Data Scientists at CRED, Ravi Kumar and Samiran Roy explained the essence of using graph neural networks and how the emerging technology is being utilised by CRED at the recently held Deep Learning DevCon 2021. The duo explained how graph neural networks should be modelled and the key factors separating graph data from the traditional tabular used data in neural network models.
CRED is an online payments app that’s linked to credit cards. The app was made by Kunal Shah, the founder of the company FreeCharge. The CRED app aims to make usage of credit cards automated. The app also offers many rewards for using in the form of CRED coins, which can be redeemed later for cash or various offers.
In the opening minutes, Ravi Kumar explained what graph analytics and graph neural networks are and discussed the problems related to traditional neural networks currently being used in the market.
“Graphs are a general language for describing and analysing entities with relations and interactions. In a graph network, nodes are entities that define a user, merchant or other similar items. Edges describe the relationships between two nodes, and the properties define the information associated with nodes or edges,” he said.

Image Source: DevCon 2021
“Real-world data is dynamic and ever-growing with time. A graph database brings deeper context to the data being processed and provides a high value to the relationship between the entities. Tabular data becomes sparse as the data grows,” Kumar said, explaining why graph databases are being used dynamically.
There are various types of graph networks; some examples include Wiki Networks, Flight Networks, Underground Networks and Social Networks. Further, he demonstrated how graphs represent data and the difference between two of the most popular representation types, RDF (resource description framework) and LPG (labelled property graph).

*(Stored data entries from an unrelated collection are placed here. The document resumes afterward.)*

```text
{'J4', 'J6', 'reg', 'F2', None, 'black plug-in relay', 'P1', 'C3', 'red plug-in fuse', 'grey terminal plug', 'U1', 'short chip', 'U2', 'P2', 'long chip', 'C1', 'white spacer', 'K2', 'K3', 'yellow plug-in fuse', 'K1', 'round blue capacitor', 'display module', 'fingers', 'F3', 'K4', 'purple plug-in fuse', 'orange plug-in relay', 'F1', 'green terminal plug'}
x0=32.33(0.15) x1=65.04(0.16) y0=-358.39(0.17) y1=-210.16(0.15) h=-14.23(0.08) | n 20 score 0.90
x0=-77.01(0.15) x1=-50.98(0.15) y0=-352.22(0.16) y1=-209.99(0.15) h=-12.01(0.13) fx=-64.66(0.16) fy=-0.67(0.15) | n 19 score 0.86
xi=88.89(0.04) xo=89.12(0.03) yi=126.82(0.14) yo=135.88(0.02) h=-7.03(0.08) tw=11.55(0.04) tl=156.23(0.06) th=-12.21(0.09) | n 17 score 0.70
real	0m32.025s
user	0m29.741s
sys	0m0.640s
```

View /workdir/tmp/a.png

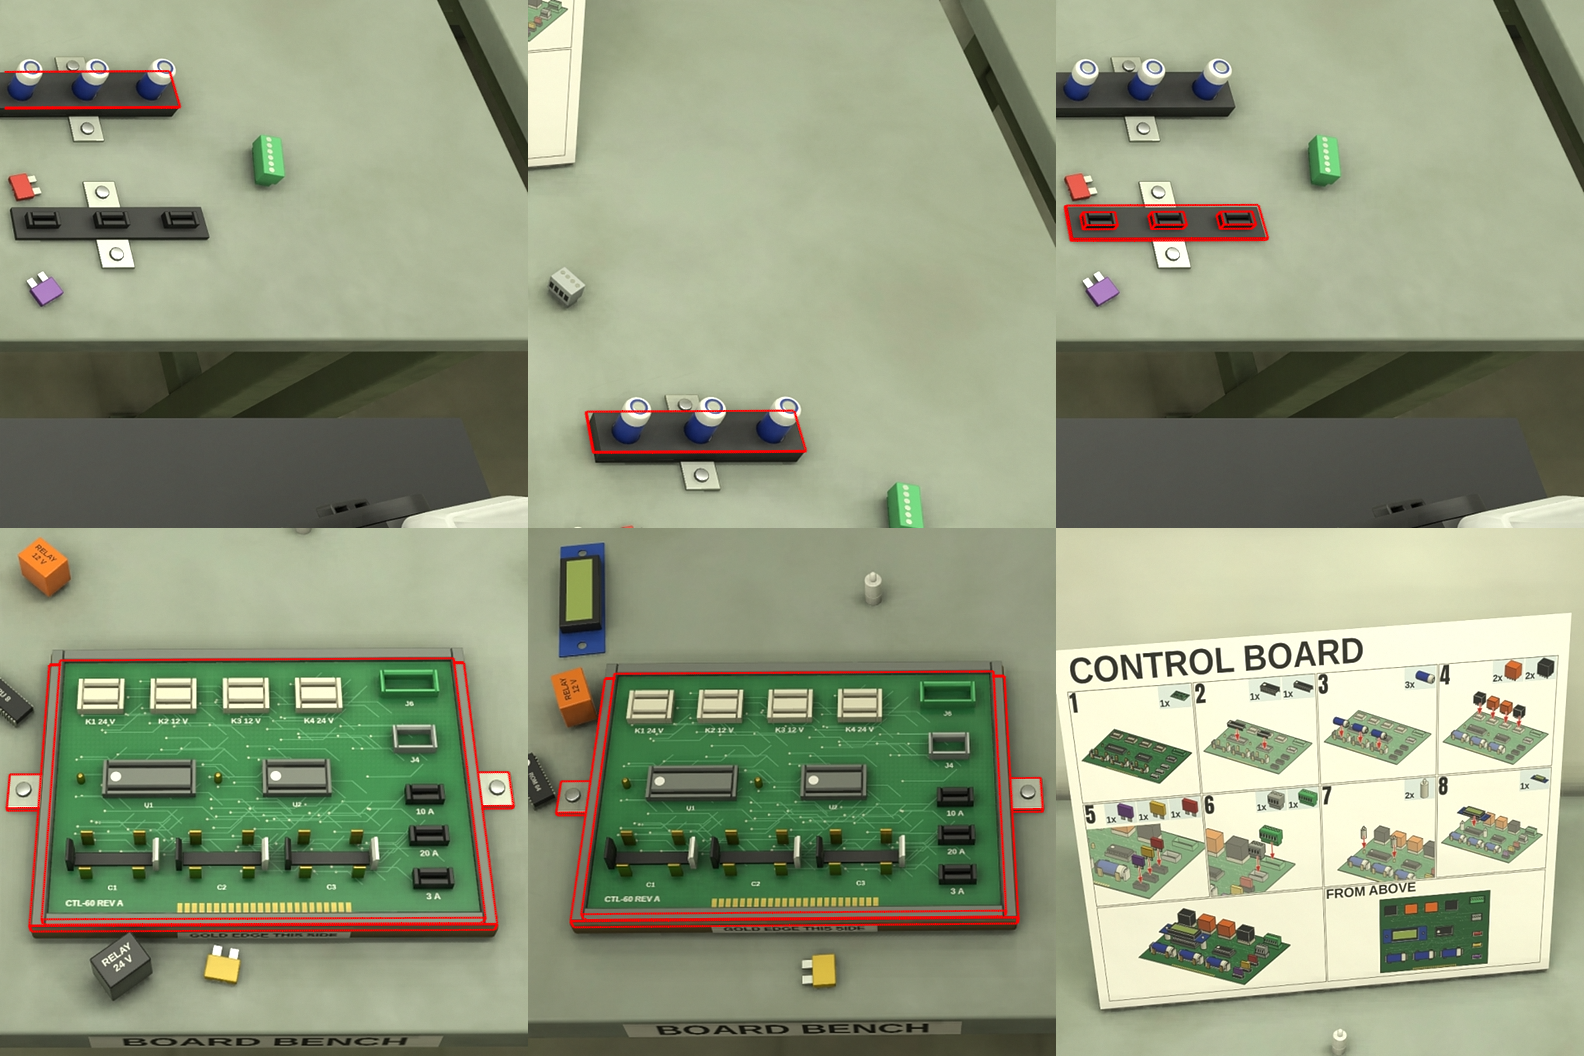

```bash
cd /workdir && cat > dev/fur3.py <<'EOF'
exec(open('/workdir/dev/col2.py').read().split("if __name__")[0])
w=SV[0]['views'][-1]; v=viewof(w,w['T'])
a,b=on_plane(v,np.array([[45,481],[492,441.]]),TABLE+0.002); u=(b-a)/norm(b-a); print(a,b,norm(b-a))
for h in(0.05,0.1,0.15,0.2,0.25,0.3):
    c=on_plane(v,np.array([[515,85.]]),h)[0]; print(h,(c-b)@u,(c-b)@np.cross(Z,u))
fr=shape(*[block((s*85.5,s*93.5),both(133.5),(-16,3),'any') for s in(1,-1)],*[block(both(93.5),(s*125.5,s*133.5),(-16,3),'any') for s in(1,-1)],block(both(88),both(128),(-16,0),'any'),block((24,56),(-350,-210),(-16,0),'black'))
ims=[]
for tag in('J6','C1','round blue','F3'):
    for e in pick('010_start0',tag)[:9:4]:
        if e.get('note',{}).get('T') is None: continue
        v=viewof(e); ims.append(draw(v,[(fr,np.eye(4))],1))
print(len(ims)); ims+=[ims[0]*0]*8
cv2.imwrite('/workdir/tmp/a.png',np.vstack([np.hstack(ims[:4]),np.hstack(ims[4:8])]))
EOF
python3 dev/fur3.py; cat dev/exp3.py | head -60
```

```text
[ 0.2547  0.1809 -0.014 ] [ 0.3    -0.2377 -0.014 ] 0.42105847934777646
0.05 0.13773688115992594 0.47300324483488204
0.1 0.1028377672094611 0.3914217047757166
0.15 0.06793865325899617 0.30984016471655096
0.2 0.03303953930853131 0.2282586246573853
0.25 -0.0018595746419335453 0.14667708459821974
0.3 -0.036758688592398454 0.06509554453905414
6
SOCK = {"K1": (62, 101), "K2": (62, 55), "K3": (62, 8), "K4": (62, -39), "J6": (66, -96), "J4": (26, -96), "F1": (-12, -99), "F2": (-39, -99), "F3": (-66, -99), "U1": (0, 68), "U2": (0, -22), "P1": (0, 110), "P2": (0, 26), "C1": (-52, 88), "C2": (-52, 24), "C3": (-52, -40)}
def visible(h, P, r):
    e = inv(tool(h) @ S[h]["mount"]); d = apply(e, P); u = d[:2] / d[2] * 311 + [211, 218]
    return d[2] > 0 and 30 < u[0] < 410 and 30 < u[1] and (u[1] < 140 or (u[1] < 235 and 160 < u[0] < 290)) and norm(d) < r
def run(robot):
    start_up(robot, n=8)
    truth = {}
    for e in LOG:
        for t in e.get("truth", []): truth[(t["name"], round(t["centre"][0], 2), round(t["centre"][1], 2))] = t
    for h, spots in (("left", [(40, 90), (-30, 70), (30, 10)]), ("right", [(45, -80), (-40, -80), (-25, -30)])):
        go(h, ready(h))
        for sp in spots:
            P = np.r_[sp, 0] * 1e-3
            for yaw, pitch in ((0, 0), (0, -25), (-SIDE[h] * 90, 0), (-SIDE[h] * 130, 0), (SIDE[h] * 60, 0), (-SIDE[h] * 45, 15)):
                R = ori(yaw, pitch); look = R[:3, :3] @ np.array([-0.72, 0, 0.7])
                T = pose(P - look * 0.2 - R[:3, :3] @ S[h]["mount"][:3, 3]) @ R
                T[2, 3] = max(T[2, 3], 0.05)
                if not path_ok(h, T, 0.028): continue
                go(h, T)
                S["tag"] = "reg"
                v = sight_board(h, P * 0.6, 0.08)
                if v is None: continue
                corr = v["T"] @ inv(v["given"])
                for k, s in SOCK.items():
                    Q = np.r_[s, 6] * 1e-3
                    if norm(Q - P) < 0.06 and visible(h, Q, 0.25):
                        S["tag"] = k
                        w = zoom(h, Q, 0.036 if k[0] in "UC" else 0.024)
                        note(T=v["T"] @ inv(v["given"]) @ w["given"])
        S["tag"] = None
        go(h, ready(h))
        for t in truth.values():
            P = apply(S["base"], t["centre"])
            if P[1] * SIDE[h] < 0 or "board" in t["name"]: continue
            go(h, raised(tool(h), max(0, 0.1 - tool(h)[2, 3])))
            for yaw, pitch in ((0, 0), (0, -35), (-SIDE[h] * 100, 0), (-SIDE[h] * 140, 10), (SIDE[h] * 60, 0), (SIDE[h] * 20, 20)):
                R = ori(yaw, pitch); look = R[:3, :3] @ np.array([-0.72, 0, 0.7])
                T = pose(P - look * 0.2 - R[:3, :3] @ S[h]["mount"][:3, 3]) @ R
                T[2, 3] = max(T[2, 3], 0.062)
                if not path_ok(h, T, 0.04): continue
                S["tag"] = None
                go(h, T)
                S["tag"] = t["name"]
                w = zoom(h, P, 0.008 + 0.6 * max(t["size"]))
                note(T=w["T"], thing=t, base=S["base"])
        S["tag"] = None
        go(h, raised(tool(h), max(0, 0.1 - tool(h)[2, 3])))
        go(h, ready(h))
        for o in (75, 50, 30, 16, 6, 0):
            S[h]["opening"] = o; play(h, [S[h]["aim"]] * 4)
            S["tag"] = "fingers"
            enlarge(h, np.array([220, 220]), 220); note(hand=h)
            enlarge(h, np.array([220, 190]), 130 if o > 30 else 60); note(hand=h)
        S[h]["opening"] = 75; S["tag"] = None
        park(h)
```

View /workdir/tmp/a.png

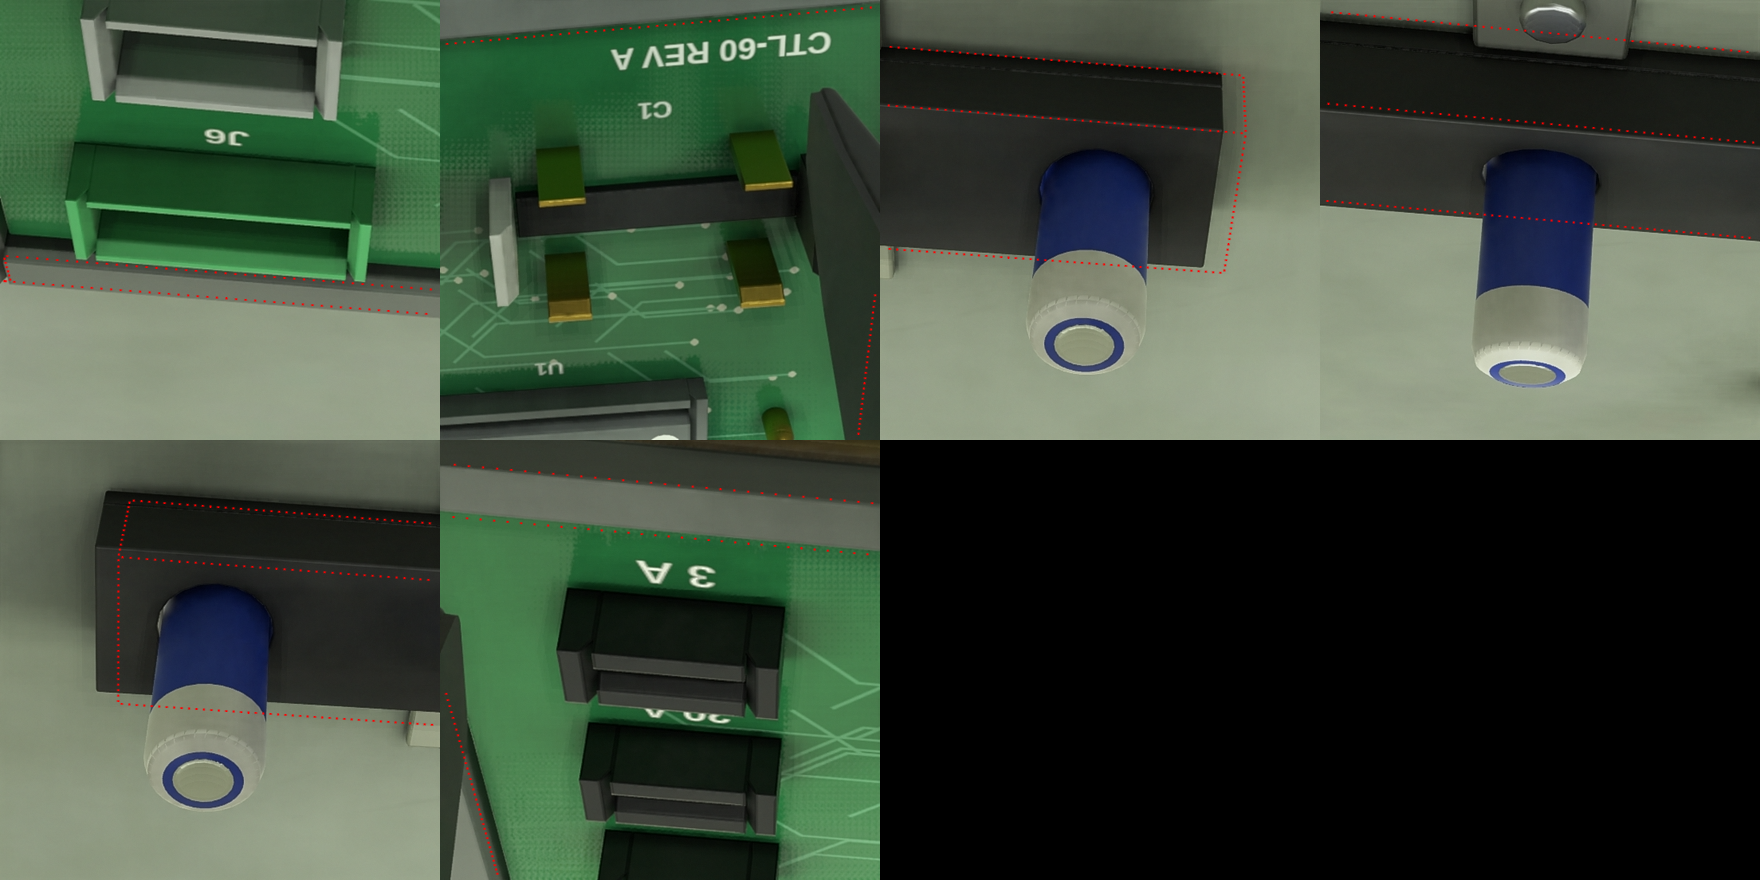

In RDF, the graph network’s vertices and edges have no internal structure, whereas in LPG, the vertices and edges present in the graph have internal structure and properties. RDF does not support the same pair of nodes and relationships more than once, but LPG does.

Image Source: DevCon 2021
Ravi later elaborated on the fundamental problems with traditional neural networks, such as the interactivity between data points, drawbacks in the logical separation of nodes, problems faced when nodes are beyond 3, and more.
“In general machine learning, we can assume id as data points, but in case of graph neural networks, we cannot say the same,” added Ravi, going ahead with the discussion.
Samiran Roy later took over the presentation and spoke further on the subject, explaining a graph neural network’s working and framework. A graph neural network comprises three major blocks: the Edge Block, the Node Block, and the Global Block. These blocks together work with aggregator functions towards the required target goal.
Samiran said, “From a data science perspective, we have the flexibility to embed features to any of the graph network components. We can have either edge level, node level or graph level features embedded.”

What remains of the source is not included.